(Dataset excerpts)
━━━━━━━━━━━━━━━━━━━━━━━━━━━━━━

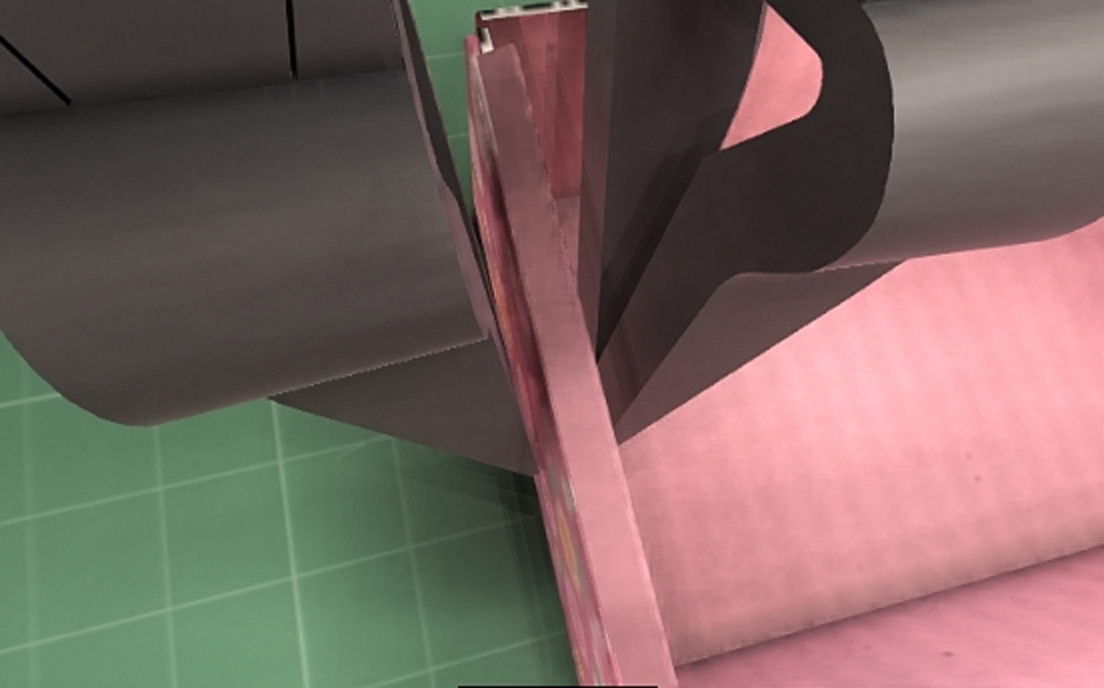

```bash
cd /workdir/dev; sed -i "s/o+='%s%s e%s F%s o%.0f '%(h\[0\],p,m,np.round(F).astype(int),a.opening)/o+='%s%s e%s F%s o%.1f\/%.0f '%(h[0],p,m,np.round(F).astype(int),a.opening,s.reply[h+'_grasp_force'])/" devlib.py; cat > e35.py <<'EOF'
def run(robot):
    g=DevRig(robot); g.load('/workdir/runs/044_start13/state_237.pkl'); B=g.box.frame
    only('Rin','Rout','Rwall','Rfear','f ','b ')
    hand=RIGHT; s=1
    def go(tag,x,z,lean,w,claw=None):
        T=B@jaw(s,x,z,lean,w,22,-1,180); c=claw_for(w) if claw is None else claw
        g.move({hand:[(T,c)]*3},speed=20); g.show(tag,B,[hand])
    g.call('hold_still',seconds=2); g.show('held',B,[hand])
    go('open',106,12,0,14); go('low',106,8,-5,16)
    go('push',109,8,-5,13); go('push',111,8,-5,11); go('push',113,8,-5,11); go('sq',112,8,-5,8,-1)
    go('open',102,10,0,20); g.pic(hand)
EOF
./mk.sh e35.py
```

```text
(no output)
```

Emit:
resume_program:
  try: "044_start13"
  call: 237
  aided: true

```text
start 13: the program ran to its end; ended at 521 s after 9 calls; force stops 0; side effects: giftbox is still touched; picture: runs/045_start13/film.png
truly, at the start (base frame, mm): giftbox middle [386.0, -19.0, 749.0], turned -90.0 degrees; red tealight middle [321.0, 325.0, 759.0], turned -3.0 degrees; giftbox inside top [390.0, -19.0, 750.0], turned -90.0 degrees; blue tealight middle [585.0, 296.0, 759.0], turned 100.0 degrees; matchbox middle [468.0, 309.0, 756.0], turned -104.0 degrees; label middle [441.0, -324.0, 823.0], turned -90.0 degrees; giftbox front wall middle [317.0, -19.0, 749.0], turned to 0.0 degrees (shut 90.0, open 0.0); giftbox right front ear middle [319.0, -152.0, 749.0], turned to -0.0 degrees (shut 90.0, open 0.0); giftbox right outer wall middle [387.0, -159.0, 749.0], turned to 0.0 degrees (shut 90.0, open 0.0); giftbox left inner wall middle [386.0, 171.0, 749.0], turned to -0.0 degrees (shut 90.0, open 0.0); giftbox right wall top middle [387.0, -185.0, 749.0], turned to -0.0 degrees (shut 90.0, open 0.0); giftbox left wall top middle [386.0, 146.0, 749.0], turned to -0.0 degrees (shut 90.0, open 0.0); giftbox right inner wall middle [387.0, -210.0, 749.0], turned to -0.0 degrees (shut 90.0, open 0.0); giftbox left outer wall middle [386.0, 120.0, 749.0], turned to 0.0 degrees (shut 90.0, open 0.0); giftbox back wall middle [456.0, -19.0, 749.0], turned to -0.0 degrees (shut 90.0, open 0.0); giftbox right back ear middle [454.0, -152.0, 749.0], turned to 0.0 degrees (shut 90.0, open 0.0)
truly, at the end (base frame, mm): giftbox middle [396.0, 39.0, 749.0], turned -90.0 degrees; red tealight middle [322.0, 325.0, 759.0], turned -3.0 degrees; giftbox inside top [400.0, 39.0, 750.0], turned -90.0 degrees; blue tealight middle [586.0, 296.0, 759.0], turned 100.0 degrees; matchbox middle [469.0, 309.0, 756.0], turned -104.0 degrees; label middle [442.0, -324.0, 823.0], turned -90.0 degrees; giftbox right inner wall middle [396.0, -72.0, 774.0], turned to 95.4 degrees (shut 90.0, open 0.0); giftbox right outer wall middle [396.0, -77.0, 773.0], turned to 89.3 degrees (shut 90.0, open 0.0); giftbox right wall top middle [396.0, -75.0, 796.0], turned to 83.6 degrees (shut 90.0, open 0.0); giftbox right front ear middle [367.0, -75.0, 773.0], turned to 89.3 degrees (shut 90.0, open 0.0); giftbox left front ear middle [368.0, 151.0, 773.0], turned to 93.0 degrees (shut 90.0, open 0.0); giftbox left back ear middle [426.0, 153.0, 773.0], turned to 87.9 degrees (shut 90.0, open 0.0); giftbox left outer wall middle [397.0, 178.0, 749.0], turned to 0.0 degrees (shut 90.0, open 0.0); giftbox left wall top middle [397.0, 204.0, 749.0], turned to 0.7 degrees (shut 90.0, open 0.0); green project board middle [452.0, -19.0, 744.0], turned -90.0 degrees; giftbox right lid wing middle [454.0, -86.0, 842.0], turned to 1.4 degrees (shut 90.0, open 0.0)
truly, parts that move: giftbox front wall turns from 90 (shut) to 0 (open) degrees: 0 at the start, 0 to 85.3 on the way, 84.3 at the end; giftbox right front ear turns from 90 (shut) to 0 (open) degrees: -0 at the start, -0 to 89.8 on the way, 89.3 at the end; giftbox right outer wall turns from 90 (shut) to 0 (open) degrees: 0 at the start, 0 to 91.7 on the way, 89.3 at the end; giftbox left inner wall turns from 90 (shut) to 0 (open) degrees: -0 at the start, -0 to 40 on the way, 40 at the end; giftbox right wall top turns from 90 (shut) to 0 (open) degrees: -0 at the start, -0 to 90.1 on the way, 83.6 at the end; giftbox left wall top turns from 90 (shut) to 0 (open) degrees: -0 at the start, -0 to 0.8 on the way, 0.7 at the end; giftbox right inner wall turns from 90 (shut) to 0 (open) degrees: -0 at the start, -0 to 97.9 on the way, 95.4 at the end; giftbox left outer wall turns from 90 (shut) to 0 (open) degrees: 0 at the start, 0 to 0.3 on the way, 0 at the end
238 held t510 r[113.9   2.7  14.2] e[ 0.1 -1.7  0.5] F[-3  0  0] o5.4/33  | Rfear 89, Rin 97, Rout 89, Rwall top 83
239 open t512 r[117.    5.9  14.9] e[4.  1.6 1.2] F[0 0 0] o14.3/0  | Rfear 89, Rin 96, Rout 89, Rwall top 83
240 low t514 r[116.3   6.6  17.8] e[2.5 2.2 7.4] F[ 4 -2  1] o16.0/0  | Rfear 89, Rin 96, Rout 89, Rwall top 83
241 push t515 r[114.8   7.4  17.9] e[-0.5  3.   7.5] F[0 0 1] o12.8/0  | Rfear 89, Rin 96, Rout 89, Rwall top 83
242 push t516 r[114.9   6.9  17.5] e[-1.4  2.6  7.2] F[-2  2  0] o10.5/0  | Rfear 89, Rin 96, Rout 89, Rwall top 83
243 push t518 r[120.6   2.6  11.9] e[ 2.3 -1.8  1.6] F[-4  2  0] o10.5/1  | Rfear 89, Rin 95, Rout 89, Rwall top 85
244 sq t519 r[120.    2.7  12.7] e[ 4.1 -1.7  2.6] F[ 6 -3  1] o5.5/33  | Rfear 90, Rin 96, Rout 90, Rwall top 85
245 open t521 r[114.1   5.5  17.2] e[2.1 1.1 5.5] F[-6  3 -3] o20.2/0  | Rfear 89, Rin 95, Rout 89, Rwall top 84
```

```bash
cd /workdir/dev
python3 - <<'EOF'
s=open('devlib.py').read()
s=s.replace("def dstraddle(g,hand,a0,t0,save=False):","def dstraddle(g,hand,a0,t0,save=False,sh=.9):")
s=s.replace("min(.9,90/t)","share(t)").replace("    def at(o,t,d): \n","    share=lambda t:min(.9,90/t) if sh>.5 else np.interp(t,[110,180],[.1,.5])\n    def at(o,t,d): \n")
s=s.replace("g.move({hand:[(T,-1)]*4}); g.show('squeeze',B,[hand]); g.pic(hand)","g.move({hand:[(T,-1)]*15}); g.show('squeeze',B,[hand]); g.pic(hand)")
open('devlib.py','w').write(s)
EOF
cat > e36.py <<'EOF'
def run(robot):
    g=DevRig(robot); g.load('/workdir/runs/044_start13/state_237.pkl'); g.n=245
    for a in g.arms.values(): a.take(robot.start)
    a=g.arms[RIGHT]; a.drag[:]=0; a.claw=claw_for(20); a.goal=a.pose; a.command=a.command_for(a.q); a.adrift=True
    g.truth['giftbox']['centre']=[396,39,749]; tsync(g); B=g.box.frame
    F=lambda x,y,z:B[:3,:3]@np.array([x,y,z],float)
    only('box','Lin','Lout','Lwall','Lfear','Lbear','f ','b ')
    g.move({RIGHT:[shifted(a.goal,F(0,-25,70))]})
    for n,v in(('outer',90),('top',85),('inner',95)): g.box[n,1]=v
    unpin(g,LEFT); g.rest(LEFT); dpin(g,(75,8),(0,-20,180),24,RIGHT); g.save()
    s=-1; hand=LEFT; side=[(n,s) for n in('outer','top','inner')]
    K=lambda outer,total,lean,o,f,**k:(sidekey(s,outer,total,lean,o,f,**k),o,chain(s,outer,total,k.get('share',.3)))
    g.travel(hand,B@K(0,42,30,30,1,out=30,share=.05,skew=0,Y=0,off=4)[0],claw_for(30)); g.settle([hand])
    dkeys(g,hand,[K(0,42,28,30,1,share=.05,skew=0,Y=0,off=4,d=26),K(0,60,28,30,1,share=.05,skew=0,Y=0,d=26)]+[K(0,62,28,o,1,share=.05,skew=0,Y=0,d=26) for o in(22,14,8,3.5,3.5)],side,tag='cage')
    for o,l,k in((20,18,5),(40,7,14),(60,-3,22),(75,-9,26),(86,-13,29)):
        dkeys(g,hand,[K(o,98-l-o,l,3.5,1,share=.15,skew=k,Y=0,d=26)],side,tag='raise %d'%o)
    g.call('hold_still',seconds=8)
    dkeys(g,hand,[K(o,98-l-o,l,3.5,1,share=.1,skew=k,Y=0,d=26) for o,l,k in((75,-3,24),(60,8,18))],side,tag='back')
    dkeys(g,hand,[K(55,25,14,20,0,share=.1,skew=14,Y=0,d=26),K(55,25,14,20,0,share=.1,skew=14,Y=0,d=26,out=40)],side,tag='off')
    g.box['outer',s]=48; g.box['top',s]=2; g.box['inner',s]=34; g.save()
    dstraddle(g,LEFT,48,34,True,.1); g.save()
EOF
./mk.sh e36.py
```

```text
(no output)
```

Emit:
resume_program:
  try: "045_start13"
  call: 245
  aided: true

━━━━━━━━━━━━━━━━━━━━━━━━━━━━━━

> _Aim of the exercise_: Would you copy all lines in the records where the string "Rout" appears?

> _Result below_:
    only('Rin','Rout','Rwall','Rfear','f ','b ')
238 held t510 r[113.9   2.7  14.2] e[ 0.1 -1.7  0.5] F[-3  0  0] o5.4/33  | Rfear 89, Rin 97, Rout 89, Rwall top 83
239 open t512 r[117.    5.9  14.9] e[4.  1.6 1.2] F[0 0 0] o14.3/0  | Rfear 89, Rin 96, Rout 89, Rwall top 83
240 low t514 r[116.3   6.6  17.8] e[2.5 2.2 7.4] F[ 4 -2  1] o16.0/0  | Rfear 89, Rin 96, Rout 89, Rwall top 83
241 push t515 r[114.8   7.4  17.9] e[-0.5  3.   7.5] F[0 0 1] o12.8/0  | Rfear 89, Rin 96, Rout 89, Rwall top 83
242 push t516 r[114.9   6.9  17.5] e[-1.4  2.6  7.2] F[-2  2  0] o10.5/0  | Rfear 89, Rin 96, Rout 89, Rwall top 83
243 push t518 r[120.6   2.6  11.9] e[ 2.3 -1.8  1.6] F[-4  2  0] o10.5/1  | Rfear 89, Rin 95, Rout 89, Rwall top 85
244 sq t519 r[120.    2.7  12.7] e[ 4.1 -1.7  2.6] F[ 6 -3  1] o5.5/33  | Rfear 90, Rin 96, Rout 90, Rwall top 85
245 open t521 r[114.1   5.5  17.2] e[2.1 1.1 5.5] F[-6  3 -3] o20.2/0  | Rfear 89, Rin 95, Rout 89, Rwall top 84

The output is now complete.